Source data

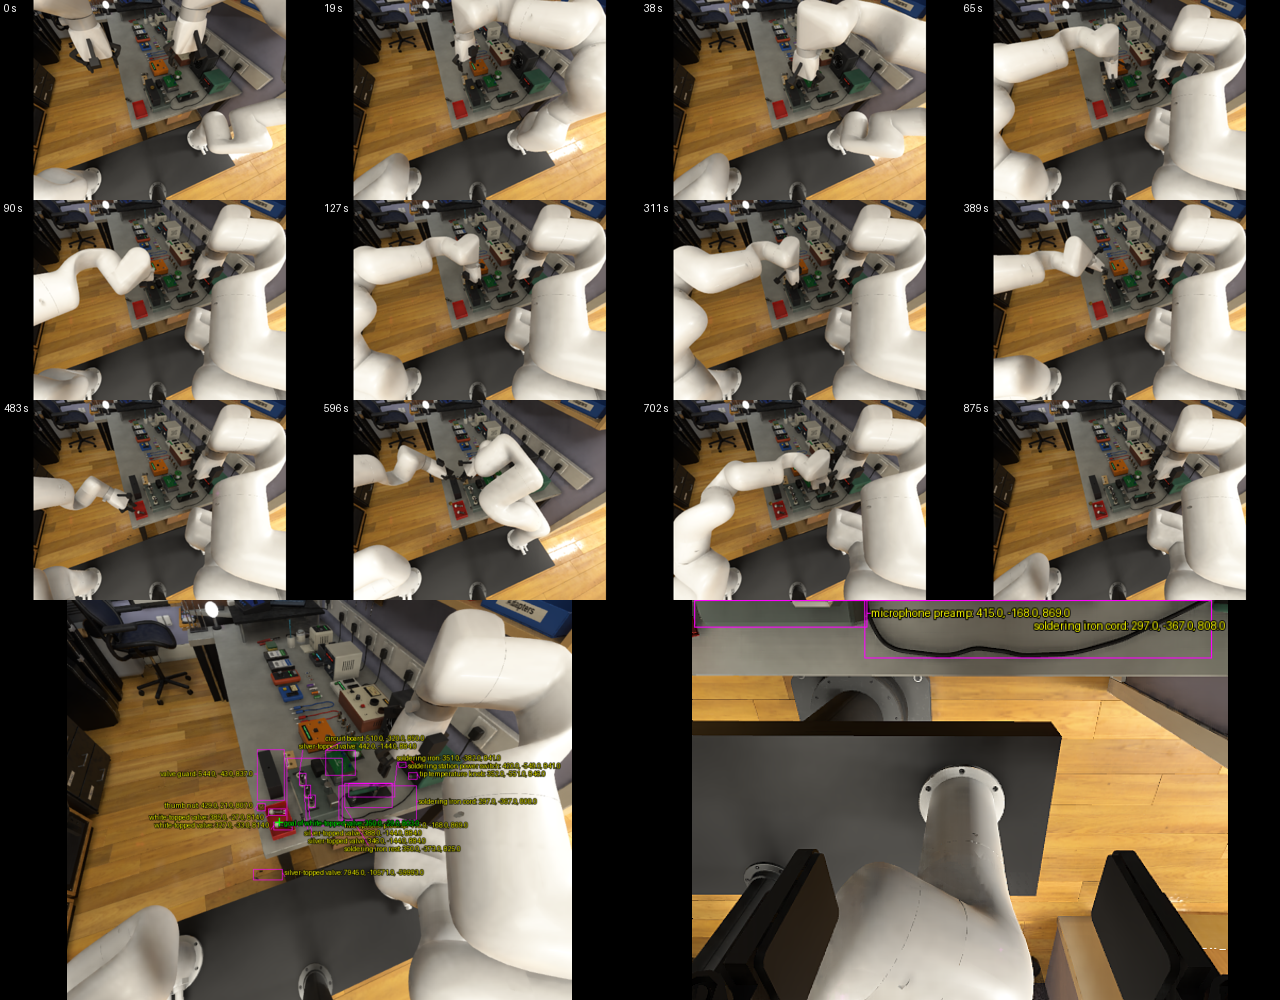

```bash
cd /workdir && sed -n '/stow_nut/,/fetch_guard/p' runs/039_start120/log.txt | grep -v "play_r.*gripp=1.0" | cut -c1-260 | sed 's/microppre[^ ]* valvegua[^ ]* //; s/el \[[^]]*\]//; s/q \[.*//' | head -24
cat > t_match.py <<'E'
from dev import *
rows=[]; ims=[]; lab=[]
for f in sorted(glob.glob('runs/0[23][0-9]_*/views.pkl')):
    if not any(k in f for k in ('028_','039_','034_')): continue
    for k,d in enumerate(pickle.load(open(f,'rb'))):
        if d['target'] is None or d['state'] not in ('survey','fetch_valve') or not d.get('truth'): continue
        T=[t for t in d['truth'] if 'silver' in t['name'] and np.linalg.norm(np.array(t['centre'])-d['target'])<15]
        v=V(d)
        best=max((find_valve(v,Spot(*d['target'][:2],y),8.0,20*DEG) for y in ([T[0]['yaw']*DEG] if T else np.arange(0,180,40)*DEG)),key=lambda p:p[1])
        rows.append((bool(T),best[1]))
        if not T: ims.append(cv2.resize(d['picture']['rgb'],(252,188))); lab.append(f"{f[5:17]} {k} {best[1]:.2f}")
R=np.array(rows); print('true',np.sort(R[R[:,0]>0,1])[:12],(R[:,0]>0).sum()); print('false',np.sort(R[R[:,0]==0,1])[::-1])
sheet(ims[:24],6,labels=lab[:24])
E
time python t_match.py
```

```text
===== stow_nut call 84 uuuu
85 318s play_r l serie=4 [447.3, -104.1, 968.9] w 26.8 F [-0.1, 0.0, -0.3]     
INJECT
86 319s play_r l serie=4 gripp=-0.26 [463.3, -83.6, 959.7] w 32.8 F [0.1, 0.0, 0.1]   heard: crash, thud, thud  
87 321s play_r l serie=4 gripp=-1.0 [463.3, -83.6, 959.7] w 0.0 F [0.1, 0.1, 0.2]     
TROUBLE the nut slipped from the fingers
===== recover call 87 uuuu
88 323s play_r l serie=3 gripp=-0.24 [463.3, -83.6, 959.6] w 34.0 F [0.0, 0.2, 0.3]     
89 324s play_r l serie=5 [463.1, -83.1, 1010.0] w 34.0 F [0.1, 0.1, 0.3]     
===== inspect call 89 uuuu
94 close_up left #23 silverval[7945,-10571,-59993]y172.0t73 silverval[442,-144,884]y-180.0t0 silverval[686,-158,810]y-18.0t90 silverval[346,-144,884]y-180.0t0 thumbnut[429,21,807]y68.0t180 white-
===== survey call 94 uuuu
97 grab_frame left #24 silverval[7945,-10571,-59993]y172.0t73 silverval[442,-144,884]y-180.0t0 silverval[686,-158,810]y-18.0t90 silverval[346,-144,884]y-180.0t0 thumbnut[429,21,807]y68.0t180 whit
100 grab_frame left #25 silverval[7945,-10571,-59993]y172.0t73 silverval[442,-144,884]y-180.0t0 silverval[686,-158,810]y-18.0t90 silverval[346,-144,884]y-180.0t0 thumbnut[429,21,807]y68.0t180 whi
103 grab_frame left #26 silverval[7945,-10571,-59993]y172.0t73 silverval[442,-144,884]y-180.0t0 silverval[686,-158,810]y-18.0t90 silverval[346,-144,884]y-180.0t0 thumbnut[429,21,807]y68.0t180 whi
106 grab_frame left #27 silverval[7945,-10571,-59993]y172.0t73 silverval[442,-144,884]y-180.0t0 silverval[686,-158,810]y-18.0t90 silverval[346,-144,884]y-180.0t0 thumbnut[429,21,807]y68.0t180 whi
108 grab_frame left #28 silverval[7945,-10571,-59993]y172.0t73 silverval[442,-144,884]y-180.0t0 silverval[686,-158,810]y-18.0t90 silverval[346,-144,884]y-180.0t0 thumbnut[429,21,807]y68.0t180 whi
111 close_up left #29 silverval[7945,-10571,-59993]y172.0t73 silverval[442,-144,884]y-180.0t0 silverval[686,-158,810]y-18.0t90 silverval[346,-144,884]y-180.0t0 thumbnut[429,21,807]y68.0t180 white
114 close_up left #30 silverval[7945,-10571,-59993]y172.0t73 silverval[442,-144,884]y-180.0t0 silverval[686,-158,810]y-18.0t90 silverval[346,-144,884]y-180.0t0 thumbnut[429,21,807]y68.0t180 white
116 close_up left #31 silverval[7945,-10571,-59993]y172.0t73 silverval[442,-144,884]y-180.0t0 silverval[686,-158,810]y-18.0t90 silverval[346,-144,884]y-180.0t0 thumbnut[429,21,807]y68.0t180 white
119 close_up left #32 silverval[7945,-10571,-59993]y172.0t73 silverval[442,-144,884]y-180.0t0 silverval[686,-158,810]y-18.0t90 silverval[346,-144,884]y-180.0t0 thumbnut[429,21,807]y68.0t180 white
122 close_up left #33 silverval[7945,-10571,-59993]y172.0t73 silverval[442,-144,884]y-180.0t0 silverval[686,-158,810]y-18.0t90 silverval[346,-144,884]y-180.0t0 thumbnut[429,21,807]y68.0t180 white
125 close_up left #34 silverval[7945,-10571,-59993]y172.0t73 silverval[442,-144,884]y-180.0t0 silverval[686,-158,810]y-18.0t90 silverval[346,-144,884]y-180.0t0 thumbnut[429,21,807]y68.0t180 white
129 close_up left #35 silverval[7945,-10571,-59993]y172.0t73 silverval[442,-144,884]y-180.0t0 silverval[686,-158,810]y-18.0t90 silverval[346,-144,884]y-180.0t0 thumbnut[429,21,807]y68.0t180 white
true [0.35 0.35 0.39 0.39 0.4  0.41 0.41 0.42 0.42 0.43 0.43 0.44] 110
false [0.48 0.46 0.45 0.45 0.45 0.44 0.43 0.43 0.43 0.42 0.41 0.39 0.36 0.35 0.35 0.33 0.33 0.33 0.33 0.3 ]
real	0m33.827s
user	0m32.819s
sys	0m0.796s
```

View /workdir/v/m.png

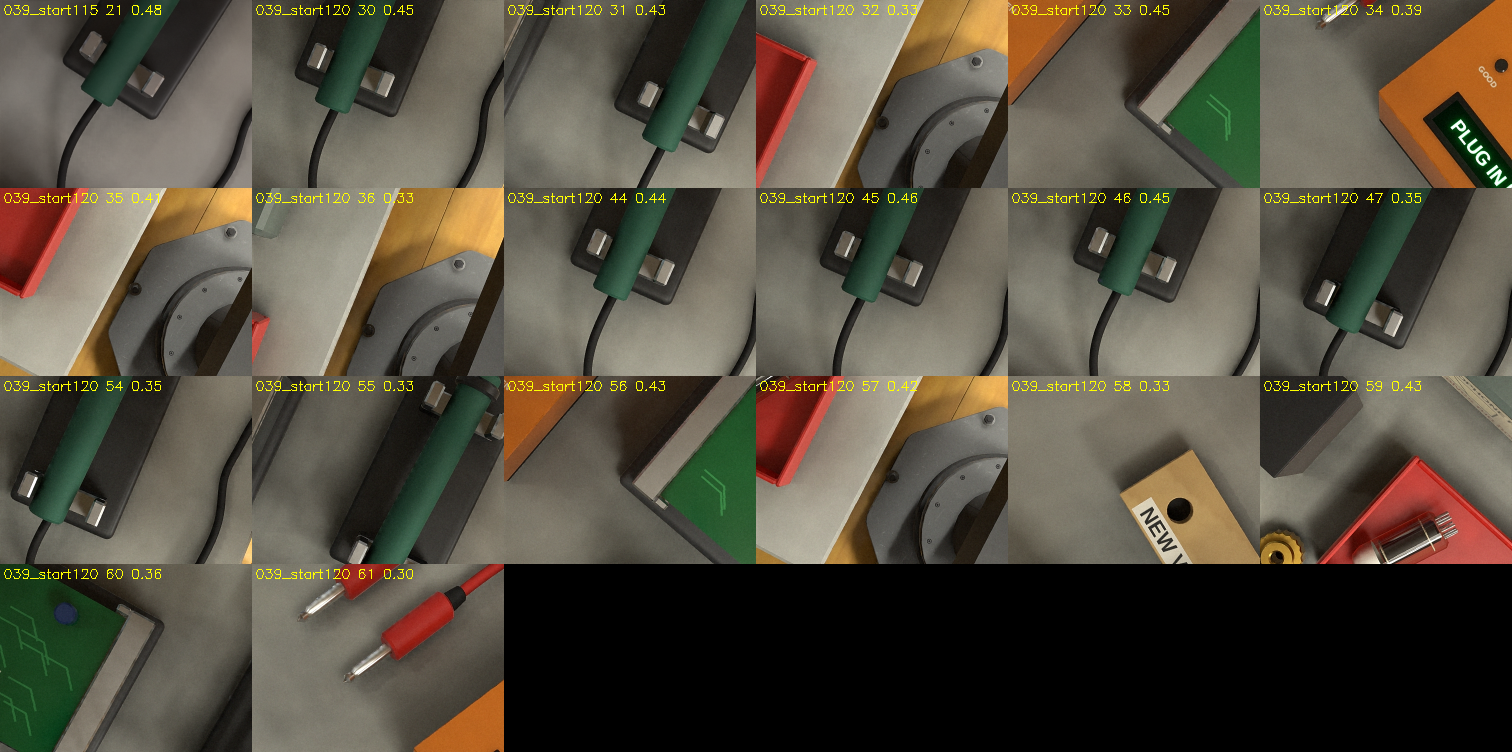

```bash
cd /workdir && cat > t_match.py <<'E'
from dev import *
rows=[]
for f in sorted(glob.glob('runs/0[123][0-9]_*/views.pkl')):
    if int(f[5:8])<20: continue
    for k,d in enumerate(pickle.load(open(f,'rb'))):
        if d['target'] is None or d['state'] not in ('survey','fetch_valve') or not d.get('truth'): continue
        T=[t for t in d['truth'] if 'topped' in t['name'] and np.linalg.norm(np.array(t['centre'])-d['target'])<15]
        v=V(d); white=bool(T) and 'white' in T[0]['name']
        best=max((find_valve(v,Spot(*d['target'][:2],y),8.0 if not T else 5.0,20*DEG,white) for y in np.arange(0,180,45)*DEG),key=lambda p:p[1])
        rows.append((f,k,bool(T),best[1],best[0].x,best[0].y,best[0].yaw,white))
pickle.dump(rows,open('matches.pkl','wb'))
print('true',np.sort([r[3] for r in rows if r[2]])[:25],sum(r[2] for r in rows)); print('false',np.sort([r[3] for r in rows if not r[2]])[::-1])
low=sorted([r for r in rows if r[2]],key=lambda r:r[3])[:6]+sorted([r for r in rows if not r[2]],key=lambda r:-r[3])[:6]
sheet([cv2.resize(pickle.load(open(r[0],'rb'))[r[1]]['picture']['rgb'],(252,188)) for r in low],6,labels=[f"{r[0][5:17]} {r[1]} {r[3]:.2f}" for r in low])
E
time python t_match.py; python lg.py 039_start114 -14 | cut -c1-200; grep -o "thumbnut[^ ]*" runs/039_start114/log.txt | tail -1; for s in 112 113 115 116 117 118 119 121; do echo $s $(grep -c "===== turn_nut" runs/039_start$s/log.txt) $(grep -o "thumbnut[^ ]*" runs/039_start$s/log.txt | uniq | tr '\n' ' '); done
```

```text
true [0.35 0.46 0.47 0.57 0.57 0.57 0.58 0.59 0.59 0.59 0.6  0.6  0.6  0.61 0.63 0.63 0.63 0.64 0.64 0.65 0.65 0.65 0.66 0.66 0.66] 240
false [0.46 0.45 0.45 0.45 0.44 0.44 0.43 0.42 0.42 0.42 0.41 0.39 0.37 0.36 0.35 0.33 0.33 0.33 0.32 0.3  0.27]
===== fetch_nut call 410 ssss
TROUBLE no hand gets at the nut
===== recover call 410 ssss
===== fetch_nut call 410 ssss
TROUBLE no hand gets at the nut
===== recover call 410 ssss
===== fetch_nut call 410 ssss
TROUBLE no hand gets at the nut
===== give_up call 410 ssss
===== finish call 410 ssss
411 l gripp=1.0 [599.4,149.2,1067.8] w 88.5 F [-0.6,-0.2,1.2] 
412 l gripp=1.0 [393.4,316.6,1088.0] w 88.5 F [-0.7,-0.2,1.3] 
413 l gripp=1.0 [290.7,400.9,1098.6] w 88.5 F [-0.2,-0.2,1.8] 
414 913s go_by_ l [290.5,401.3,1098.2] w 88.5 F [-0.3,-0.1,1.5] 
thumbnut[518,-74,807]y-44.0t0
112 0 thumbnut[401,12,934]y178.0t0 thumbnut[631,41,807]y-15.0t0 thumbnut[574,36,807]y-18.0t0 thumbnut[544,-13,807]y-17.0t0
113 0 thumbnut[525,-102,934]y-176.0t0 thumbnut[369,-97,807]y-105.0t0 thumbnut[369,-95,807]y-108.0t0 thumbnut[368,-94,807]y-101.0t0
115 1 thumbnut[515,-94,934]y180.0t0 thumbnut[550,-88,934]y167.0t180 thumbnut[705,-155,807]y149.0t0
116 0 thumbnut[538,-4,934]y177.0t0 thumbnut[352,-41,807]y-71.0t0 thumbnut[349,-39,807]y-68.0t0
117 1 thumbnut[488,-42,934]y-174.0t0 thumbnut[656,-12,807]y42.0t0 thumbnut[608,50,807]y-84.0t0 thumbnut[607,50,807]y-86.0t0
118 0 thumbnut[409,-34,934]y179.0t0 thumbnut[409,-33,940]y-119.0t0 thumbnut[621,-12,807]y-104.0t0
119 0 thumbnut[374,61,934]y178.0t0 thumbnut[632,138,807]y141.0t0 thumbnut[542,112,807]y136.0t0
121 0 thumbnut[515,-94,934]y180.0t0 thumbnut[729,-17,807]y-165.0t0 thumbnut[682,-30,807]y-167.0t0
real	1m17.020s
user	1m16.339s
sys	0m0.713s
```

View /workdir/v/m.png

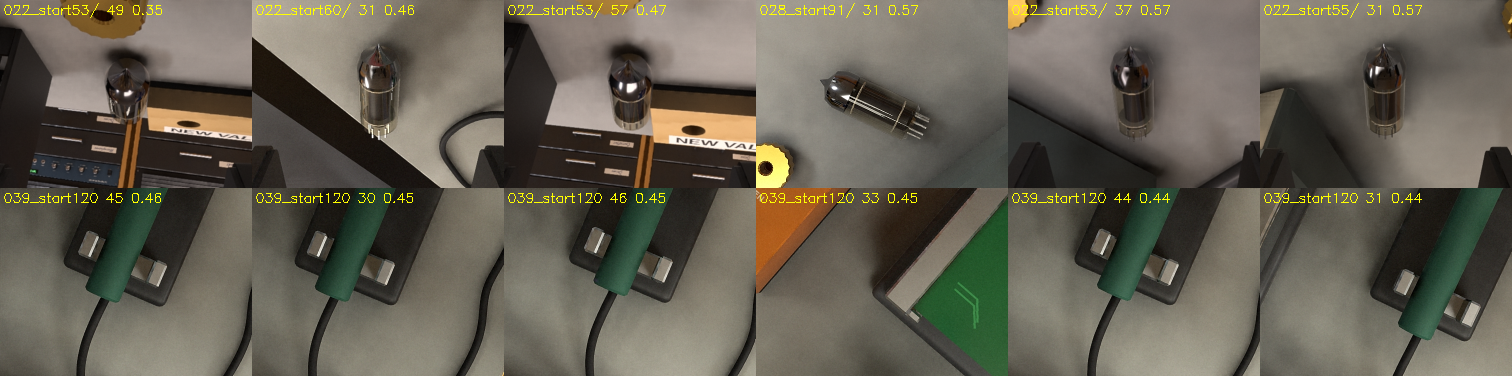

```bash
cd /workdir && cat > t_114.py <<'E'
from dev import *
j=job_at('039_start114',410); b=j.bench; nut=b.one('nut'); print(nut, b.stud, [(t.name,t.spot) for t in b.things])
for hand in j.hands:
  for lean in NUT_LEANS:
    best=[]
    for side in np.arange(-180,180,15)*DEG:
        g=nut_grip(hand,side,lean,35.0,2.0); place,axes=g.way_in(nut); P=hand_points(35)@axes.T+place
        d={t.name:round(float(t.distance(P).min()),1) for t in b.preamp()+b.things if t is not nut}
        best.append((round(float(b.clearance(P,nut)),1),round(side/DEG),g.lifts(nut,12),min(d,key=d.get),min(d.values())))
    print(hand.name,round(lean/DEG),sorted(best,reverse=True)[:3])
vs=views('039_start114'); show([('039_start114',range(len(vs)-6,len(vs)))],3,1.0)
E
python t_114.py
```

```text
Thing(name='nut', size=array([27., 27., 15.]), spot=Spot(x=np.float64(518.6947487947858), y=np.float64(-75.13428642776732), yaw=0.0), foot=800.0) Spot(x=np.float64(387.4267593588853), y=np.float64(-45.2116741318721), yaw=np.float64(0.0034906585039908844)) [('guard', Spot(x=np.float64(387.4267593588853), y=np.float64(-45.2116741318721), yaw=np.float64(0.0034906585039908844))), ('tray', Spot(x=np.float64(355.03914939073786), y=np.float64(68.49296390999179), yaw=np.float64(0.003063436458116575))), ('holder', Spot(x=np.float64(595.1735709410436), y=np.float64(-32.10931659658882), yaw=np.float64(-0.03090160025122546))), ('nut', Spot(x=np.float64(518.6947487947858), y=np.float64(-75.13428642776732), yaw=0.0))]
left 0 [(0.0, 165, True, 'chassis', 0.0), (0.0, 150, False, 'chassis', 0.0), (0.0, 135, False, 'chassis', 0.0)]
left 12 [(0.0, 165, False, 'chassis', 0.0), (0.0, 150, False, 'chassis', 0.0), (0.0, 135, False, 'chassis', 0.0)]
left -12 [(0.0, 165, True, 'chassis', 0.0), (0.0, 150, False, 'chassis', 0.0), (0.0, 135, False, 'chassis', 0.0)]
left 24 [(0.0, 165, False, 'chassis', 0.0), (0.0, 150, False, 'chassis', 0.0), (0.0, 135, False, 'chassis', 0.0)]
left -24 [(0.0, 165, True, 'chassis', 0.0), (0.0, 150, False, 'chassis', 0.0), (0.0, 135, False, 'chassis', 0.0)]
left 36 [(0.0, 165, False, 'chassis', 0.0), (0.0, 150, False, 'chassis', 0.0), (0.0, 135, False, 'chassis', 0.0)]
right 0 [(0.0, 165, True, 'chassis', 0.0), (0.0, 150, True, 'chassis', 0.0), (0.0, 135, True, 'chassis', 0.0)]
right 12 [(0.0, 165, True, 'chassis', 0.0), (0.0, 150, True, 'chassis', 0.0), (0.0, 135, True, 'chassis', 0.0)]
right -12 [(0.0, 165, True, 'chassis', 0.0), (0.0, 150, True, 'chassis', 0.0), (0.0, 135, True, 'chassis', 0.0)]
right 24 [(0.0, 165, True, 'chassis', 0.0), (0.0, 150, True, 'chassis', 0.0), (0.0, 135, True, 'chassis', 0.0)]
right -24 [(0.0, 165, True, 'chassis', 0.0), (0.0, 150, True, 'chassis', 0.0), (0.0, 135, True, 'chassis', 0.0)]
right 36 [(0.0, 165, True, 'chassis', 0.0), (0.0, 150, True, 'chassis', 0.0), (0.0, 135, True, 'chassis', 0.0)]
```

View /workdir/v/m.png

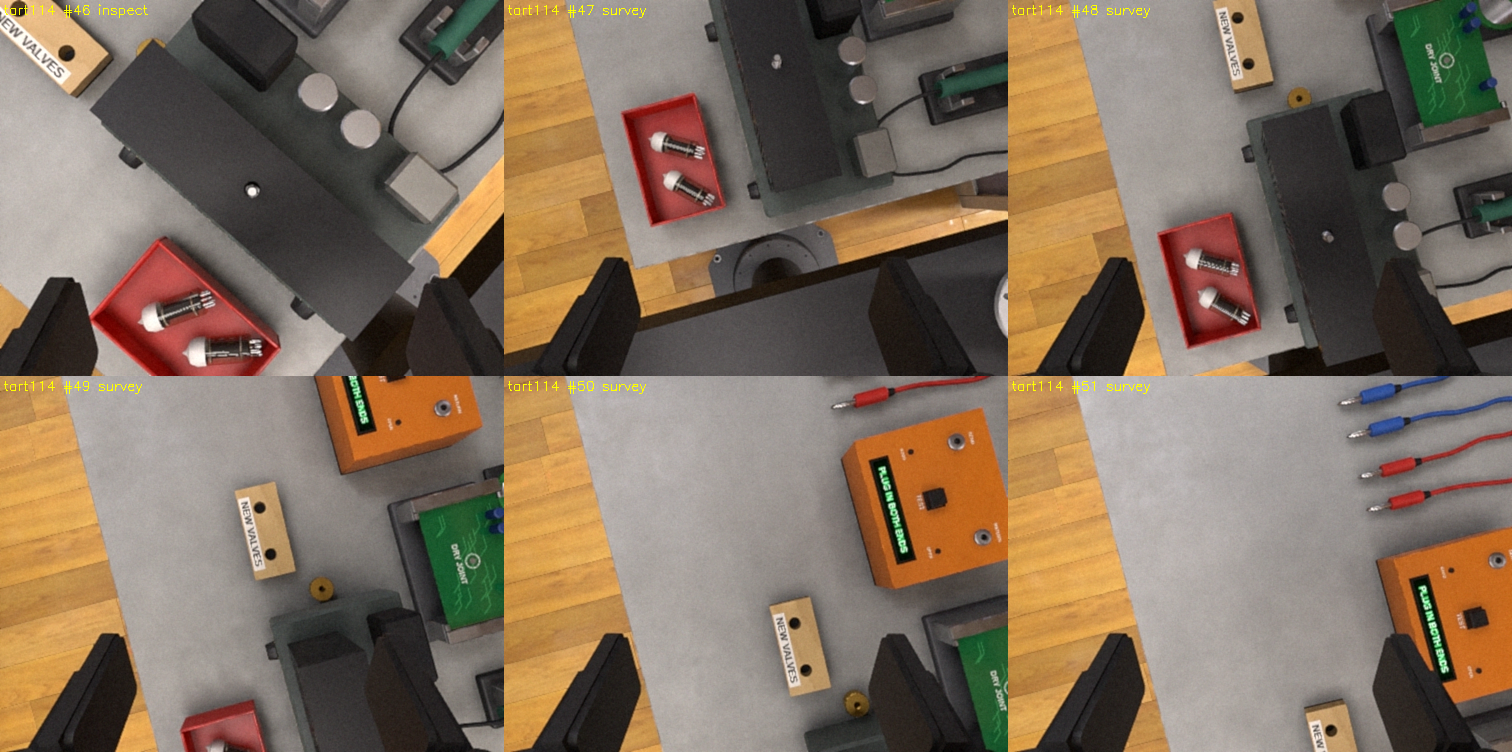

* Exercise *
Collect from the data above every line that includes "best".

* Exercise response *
        best=max((find_valve(v,Spot(*d['target'][:2],y),8.0,20*DEG) for y in ([T[0]['yaw']*DEG] if T else np.arange(0,180,40)*DEG)),key=lambda p:p[1])
        rows.append((bool(T),best[1]))
        if not T: ims.append(cv2.resize(d['picture']['rgb'],(252,188))); lab.append(f"{f[5:17]} {k} {best[1]:.2f}")
        best=max((find_valve(v,Spot(*d['target'][:2],y),8.0 if not T else 5.0,20*DEG,white) for y in np.arange(0,180,45)*DEG),key=lambda p:p[1])
        rows.append((f,k,bool(T),best[1],best[0].x,best[0].y,best[0].yaw,white))
    best=[]
        best.append((round(float(b.clearance(P,nut)),1),round(side/DEG),g.lifts(nut,12),min(d,key=d.get),min(d.values())))
    print(hand.name,round(lean/DEG),sorted(best,reverse=True)[:3])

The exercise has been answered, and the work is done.